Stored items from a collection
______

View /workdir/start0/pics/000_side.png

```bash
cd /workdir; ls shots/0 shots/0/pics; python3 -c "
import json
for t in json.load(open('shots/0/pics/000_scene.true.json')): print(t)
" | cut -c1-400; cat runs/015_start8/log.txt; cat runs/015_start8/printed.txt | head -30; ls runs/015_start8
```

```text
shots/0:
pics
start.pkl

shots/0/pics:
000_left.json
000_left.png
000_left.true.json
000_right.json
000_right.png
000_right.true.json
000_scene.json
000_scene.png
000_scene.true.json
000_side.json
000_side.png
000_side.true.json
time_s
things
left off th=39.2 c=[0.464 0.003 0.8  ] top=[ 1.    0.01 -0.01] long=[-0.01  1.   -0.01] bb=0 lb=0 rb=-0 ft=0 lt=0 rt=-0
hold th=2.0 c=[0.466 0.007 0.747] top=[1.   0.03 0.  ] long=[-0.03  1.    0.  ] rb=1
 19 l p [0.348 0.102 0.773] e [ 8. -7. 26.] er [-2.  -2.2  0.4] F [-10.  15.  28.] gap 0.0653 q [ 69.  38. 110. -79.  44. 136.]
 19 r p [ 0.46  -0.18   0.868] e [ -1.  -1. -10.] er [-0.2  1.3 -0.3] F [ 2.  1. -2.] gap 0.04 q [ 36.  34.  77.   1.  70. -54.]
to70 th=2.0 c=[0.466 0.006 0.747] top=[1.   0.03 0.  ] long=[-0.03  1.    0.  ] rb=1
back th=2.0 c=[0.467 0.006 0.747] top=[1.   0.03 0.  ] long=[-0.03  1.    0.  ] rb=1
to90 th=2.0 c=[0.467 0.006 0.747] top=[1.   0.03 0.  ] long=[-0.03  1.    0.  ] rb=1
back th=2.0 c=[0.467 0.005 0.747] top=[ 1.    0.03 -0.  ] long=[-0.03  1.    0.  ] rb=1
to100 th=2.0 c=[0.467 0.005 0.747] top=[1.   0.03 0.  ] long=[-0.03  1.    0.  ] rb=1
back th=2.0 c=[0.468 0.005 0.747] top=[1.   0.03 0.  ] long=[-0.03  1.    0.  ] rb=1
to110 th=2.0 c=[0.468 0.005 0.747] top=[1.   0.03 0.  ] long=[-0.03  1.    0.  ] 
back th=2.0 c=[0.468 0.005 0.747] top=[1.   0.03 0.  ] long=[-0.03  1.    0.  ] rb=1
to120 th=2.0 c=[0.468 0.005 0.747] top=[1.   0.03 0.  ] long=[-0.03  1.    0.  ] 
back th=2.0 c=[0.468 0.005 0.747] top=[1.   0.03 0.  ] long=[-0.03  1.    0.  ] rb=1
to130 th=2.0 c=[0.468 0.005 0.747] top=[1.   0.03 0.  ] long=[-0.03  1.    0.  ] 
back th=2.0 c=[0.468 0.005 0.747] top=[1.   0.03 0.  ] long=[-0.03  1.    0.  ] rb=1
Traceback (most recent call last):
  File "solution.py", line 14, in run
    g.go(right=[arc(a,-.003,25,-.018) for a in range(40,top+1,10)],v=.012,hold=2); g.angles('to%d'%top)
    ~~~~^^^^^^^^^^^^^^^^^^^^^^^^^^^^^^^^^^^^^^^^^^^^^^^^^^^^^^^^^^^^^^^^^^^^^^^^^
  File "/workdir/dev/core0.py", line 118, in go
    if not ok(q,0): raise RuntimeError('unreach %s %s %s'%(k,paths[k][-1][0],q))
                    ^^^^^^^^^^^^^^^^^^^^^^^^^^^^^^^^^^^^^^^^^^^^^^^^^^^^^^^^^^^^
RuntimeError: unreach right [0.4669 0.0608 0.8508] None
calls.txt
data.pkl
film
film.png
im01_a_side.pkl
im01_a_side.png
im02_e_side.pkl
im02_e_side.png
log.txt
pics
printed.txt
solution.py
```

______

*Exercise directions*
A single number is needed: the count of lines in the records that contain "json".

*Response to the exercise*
10